Eating Wisely for Maximum Energy
Diet is one of the top culprits responsible for feeling lethargic and low in energy. Perhaps your energy levels have been in a lethargic state for quite sometime now or maybe you're just looking for that extra kick-start to make you feel better. Good meal planning plus a well structured Vitamin Plan will maximize your body's energy output .To get you started, here are 7 ways in which you can kick-start your energy levels:
1. Choose your food wisely. Set yourself up for success by choosing your meals in advance. Planning is your best bet for eating healthy. To maintain energy throughout the day try pairing a protein with a carbohydrate. Try my favorite mid-morning snack: blueberries and cottage cheese.

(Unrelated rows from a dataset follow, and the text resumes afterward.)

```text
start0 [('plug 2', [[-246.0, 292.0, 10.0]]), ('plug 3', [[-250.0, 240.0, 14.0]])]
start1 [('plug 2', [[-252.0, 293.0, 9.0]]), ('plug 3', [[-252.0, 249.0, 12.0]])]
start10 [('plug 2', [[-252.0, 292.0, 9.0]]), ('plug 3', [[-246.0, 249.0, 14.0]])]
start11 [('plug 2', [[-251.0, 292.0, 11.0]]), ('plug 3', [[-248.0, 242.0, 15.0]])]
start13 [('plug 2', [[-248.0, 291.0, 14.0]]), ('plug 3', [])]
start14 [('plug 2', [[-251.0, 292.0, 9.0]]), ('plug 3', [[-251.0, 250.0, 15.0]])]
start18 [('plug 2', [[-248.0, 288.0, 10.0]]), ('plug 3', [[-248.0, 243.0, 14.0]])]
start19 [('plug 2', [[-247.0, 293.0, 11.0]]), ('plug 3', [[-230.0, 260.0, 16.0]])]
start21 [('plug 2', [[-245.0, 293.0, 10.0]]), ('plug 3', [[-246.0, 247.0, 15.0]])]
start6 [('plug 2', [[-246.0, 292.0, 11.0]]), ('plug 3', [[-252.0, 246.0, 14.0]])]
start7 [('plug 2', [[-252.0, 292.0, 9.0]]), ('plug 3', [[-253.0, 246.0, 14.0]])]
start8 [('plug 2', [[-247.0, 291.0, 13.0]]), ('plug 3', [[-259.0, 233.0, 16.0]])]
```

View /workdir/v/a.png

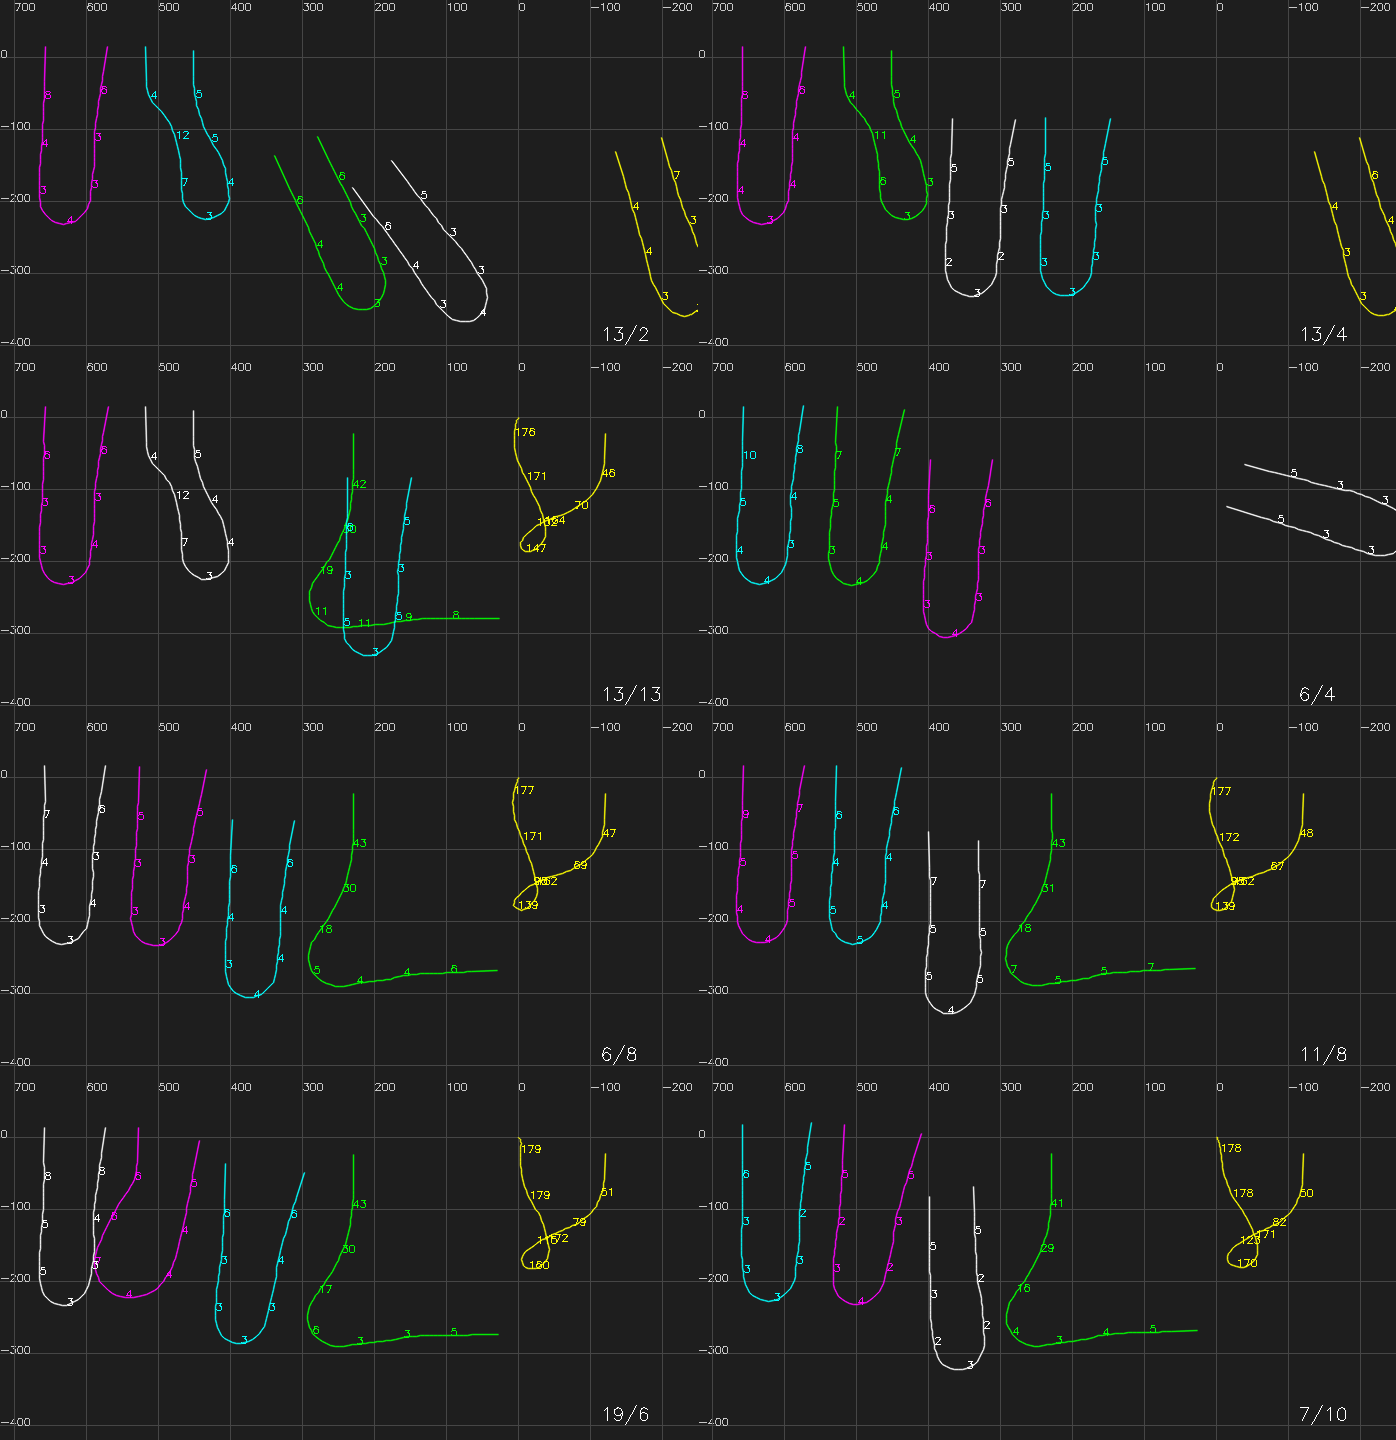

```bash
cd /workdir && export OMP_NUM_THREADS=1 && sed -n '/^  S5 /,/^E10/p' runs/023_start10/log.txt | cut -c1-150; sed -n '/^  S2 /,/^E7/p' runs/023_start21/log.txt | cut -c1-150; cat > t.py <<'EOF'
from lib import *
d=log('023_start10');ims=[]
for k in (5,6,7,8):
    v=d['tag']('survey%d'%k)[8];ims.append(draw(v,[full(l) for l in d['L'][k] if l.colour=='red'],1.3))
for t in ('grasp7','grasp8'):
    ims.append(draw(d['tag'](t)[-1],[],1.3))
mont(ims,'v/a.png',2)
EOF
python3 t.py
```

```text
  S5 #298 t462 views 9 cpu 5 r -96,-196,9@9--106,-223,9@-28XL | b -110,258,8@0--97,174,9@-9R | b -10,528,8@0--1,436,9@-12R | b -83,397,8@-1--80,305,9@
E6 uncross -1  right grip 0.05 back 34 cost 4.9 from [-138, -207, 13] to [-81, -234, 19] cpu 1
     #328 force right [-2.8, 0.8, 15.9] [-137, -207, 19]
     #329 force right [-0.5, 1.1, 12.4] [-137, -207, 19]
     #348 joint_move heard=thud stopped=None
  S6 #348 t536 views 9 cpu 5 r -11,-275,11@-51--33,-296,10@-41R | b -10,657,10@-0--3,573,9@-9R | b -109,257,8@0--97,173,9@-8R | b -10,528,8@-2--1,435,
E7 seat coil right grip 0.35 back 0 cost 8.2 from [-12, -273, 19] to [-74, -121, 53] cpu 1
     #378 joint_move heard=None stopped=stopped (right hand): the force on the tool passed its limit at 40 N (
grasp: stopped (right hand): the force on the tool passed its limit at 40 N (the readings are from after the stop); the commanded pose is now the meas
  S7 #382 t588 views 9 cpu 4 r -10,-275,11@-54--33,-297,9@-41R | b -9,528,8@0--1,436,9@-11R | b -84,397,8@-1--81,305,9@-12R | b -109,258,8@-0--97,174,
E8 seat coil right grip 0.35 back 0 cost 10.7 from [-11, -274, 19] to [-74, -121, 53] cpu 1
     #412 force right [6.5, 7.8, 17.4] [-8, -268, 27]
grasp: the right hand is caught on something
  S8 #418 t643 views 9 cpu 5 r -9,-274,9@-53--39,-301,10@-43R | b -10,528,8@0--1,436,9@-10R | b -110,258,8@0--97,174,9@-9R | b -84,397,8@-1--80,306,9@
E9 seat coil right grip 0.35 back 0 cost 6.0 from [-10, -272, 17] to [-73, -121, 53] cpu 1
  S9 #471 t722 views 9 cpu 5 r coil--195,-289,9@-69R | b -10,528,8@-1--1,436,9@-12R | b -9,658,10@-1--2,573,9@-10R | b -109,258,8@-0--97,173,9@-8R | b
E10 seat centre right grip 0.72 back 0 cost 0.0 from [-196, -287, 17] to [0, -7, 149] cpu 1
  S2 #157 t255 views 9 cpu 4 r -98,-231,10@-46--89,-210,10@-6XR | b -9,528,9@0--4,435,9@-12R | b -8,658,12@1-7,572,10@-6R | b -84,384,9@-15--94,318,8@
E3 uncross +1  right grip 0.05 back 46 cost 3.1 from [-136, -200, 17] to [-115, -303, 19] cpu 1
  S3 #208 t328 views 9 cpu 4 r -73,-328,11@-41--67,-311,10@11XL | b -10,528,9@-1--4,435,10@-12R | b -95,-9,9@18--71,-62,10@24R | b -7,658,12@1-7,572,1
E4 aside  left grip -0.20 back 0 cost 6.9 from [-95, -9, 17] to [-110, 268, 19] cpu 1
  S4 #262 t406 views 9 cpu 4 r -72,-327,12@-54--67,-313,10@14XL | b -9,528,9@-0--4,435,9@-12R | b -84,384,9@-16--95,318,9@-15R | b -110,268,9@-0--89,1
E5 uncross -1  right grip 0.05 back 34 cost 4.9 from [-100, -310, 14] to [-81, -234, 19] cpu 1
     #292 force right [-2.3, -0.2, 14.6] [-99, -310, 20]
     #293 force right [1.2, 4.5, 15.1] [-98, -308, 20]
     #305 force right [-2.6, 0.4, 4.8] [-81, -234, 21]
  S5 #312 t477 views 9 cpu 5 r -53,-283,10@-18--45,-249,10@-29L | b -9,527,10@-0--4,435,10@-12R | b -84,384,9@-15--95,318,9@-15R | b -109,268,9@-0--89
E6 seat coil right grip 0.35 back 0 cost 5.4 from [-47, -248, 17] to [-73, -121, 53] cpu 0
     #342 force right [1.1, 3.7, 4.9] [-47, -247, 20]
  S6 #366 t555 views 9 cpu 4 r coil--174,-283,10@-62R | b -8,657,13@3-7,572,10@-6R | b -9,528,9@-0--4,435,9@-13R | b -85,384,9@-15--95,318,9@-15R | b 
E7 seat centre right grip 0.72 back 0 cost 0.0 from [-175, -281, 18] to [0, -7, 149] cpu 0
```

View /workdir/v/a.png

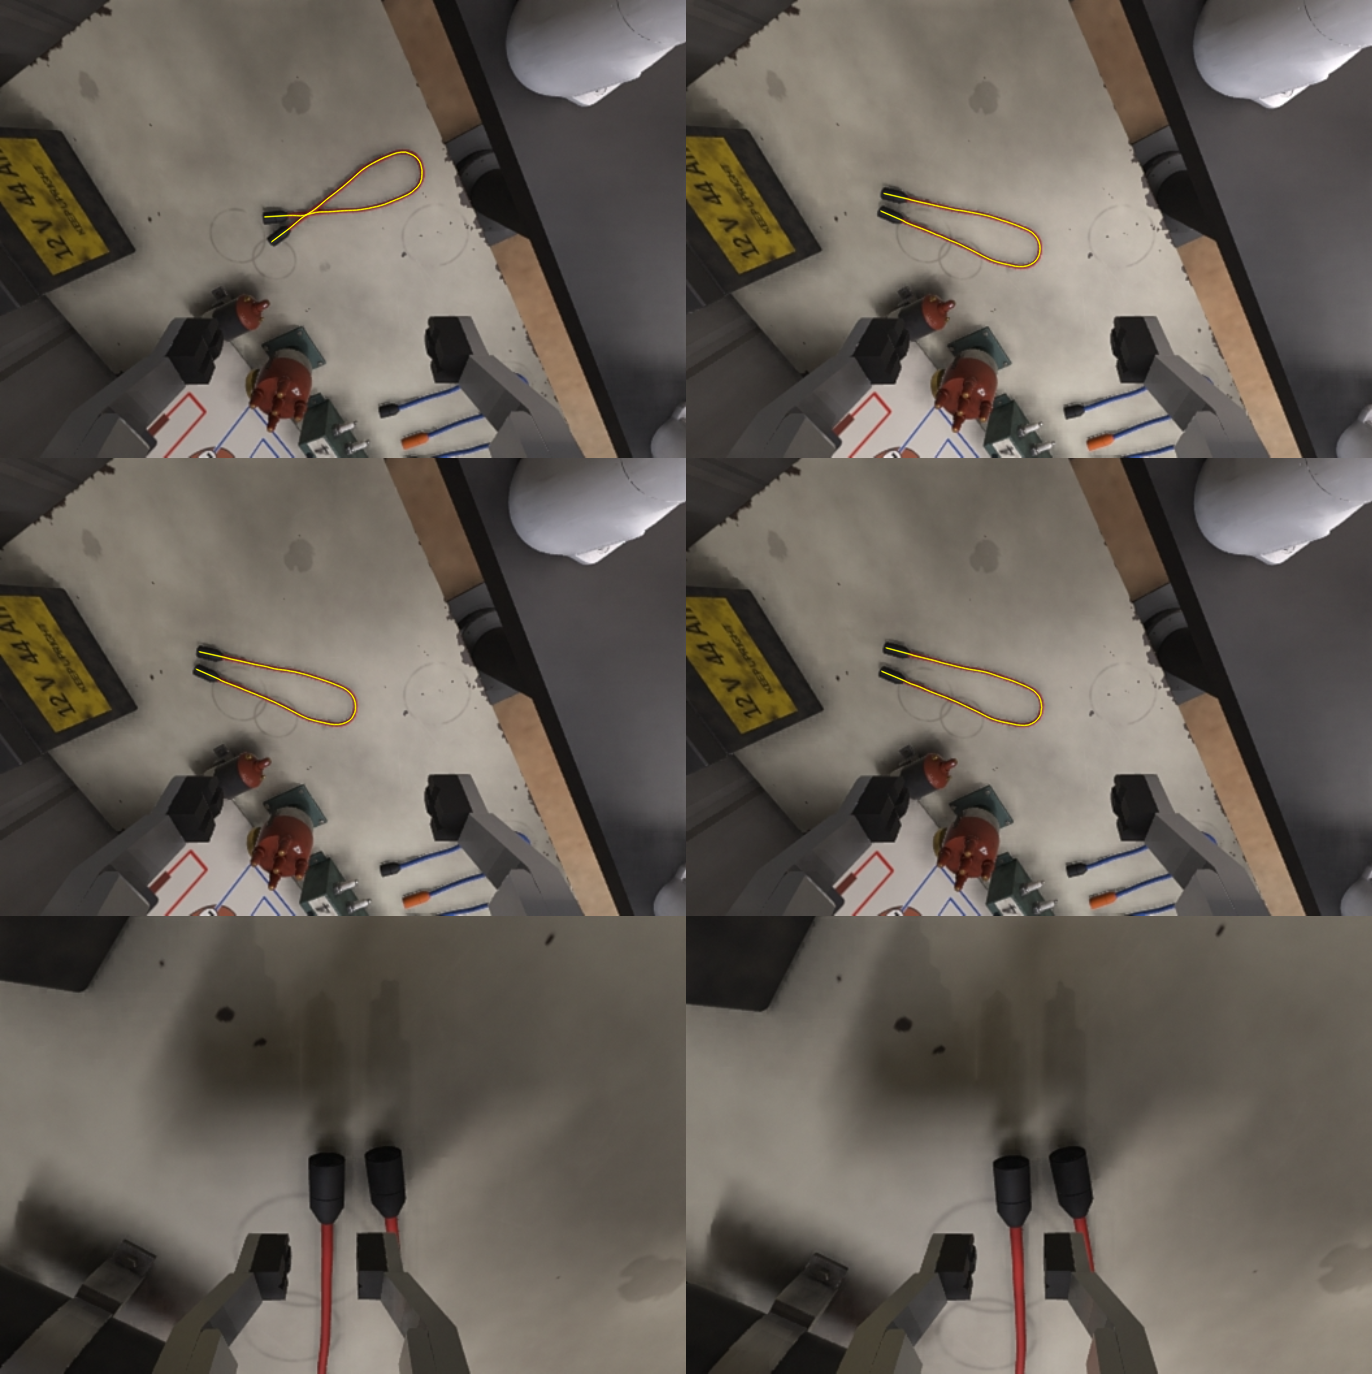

2. Eat small frequent meals. Try eating six small meals a day instead of three large ones. Maintaining your blood glucose levels throughout the day will help in sustaining energy levels and thus avoiding dips, which can lead to fatigue. Finding time to eat six small, healthy meals a day can be difficult. Try a protein shake. They are super simple to make! Just add 1/3 cup of Whey Protein Powder, 1 banana, ½ cup of orange juice, 1 cup of plain or fruit yogurt. This is a great way to supplement a meal and is a good balance of protein and carbohydrates.
3. Eat a good breakfast. Eating breakfast helps jumpstart your engines and increase your ability to concentrate and keep on track for the day ahead. Sticking with a good protein source and a complex carbohydrate such as foods with high fiber content will help slow digestion down, helping maintain your energy. Try: 2 egg whites and 1 whole egg, 1 piece of whole-wheat toast, and 1 cup orange juice.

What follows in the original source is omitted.